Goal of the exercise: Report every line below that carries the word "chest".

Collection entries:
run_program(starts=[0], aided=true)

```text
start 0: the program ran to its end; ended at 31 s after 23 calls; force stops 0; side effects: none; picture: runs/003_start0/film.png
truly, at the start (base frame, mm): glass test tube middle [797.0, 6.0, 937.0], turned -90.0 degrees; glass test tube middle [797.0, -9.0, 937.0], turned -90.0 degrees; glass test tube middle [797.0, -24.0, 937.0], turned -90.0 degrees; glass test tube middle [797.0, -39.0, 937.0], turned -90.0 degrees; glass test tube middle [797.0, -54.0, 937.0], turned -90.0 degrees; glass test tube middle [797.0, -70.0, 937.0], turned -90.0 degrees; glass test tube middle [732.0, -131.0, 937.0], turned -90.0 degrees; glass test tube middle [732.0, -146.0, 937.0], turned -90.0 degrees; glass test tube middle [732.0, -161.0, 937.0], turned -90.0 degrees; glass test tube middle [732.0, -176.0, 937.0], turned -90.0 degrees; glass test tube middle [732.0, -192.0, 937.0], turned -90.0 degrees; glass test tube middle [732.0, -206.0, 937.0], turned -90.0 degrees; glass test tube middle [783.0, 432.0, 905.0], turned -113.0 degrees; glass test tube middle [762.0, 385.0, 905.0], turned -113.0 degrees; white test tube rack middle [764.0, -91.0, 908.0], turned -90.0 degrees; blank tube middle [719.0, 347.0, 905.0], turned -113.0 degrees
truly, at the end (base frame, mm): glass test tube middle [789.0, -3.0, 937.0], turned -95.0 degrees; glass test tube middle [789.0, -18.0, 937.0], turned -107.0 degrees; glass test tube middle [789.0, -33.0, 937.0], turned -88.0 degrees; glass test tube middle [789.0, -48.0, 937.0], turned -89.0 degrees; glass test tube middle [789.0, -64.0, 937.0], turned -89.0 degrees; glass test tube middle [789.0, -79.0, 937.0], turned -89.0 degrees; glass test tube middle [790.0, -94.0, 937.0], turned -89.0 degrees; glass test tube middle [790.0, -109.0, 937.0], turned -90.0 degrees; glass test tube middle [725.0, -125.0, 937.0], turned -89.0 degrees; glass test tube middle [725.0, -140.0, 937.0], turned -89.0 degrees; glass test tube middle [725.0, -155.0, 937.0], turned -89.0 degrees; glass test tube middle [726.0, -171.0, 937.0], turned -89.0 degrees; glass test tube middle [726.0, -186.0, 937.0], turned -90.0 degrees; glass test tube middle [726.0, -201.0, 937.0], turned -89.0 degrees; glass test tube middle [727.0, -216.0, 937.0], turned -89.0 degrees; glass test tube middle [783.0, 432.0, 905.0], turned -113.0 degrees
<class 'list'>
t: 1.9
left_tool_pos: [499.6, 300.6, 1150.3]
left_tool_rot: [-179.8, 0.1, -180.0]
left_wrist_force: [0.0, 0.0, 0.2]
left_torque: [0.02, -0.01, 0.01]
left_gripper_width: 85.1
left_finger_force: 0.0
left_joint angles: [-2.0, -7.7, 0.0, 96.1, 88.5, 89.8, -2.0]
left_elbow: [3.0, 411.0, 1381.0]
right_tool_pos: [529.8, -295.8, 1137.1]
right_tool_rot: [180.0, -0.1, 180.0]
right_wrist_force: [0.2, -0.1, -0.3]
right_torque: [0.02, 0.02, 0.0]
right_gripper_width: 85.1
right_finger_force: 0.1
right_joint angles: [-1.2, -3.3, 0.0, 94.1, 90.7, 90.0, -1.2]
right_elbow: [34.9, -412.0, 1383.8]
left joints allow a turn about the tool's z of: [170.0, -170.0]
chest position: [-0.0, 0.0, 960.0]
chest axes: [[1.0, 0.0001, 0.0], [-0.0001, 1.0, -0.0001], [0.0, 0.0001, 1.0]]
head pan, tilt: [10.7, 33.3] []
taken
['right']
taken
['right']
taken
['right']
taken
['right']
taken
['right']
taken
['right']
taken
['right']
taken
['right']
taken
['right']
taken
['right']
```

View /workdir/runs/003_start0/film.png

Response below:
chest position: [-0.0, 0.0, 960.0]
chest axes: [[1.0, 0.0001, 0.0], [-0.0001, 1.0, -0.0001], [0.0, 0.0001, 1.0]]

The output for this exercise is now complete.